For example, I am told the prion that causes mad cow, CWD, Creutzfeldt–Jakob is naturally occuring in .X% of a mammal population, and that it collects in the less edible tissues that commonly get ground up and put in the feed for extra protein.
Worse yet I heard  it is difficult to destroy by conventional methods because it is not alive, just a nasty protein.
The systems that spread it are new and not going away anytime soon.
Without those systems the infected would just die of it and be decomposed to no great harm.
You can't get out backward.  You have to go forward to go back.. better press on! - Willie Wonka, PBUH

Life can be seen as a game with no reset button, no extra lives, and if the power goes out there is no restarting.  If that's all you see life as you are not long for this world, and never will get it.

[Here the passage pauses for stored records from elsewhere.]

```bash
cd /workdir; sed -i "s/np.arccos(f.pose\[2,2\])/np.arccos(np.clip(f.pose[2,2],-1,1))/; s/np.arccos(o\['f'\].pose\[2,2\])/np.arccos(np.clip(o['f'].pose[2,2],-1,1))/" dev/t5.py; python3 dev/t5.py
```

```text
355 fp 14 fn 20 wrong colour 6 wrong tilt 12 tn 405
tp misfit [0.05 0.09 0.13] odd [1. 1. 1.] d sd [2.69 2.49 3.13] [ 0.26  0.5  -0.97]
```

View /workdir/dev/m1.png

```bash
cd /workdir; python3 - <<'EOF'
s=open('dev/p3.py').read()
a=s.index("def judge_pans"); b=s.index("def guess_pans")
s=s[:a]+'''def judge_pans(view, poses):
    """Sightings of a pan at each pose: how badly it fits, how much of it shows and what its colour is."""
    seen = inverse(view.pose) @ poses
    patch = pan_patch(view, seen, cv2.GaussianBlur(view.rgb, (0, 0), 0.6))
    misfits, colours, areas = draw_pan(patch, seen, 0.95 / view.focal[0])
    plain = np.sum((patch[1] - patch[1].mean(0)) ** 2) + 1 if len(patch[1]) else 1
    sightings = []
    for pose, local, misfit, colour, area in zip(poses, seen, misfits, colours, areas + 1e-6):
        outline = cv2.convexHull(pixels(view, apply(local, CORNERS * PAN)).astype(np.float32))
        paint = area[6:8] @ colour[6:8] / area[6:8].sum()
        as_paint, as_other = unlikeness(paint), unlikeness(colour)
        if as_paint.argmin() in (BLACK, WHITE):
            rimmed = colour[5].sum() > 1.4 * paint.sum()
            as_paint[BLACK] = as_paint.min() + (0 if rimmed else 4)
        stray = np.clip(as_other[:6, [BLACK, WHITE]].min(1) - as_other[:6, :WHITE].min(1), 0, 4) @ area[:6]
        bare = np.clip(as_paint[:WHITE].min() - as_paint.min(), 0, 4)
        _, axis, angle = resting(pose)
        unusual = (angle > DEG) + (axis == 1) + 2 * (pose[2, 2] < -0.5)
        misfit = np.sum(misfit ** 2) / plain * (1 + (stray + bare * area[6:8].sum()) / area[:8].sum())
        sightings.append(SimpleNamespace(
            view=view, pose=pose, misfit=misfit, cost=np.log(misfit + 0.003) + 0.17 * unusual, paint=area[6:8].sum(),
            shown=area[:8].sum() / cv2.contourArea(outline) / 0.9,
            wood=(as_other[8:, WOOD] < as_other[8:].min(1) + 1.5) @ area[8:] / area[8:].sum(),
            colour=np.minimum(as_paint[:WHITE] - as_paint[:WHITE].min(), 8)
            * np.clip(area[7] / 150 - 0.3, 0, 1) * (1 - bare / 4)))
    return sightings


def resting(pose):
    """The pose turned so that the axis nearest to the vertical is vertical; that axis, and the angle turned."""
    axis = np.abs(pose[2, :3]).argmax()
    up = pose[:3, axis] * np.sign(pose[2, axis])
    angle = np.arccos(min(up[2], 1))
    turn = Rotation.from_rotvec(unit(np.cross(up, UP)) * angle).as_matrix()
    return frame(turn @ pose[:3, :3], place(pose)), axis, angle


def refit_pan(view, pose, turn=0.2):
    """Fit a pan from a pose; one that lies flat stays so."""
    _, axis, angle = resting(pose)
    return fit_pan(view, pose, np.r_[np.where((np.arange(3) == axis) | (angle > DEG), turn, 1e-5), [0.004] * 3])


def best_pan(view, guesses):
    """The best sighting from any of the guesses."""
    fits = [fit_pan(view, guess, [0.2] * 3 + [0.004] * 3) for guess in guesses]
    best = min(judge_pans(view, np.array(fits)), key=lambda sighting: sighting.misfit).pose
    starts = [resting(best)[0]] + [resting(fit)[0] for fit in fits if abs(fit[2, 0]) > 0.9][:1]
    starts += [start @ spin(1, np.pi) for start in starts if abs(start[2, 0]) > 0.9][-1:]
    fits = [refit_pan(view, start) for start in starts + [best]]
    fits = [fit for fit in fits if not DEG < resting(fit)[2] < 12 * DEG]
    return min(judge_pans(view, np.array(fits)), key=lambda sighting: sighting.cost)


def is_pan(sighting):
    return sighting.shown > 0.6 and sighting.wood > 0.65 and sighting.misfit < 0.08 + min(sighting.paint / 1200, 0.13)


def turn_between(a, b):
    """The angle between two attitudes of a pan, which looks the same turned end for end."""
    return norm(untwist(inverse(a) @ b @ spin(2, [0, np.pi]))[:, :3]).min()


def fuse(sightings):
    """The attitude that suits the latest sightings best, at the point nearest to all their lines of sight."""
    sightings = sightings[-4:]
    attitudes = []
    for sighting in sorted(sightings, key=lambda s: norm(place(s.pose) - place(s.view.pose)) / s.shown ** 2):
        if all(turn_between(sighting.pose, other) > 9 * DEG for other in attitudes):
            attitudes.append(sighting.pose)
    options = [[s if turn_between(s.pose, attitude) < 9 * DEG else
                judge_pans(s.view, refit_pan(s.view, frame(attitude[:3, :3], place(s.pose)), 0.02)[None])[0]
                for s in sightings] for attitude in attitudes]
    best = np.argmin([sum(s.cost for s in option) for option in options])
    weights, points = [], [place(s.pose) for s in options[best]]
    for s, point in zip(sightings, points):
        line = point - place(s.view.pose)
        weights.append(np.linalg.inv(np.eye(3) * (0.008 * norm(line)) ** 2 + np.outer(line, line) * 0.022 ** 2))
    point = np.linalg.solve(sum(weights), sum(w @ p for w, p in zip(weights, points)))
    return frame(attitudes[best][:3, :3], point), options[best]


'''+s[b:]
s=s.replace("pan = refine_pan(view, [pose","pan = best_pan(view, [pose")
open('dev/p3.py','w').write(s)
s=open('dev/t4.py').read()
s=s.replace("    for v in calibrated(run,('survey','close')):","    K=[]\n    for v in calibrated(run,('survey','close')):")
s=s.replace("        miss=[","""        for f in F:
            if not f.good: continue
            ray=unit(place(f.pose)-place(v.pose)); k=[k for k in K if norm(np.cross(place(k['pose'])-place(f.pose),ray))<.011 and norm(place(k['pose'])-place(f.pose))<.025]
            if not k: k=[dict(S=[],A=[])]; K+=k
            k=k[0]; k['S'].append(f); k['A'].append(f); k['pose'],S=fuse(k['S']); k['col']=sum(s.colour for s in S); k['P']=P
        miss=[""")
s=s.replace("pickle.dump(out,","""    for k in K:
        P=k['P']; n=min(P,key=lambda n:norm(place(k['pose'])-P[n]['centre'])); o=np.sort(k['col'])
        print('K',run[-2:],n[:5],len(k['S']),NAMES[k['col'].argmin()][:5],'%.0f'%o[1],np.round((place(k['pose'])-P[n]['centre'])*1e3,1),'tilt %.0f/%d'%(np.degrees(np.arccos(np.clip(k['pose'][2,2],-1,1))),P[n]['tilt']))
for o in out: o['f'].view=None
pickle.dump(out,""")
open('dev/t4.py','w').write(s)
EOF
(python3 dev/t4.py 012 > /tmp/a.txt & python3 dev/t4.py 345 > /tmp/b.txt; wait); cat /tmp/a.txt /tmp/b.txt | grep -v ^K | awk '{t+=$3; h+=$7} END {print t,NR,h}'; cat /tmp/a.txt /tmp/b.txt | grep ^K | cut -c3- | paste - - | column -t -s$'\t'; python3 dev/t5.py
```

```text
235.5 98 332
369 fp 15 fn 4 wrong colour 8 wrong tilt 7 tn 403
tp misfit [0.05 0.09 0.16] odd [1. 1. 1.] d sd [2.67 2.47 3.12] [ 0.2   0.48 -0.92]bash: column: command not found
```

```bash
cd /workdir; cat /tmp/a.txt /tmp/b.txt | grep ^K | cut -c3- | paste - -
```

"Ayn Rand never swung a hammer in her life and had serious dominance issues" - The Fountainhead

"World domination is such an ugly phrase. I prefer to call it world optimisation."
- Harry Potter and the Methods of Rationality :lulz:

"You program the controller to do the thing, only it doesn't do the thing.  It does something else entirely, or nothing at all.  It's like voting."
- Billy, Aug 21st, 2019

"It's not even chaos anymore. It's BANAL."
- Doktor Hamish Howl

Kai

Quote from: Phlogiston Merriweather on July 15, 2011, 02:25:27 AM
Funny that biotechnologists think biotechnology is biology. This should be called diy biotechnology. People have always done diy biology. Humans are primates, mammals, eukaryotic organisms. Every day you take care of and feed a biological organism -yourself. Gardeners, farmers, pet owners are all diy biologists. I have an aquarium with soil and living plants and a stable population of guppies. The biological interactions going on in that one little tank would take several hundred lifetimes to describe (ballpark bullshit estimate -probably forever is more realistic). Fucking around with genes is just that. Turn your yard into a native garden with as much diversity as your climate will allow. Make your own biosphere II in a pop-up greenhouse in your back yard. Grown your own herbs and veggies. That's biology.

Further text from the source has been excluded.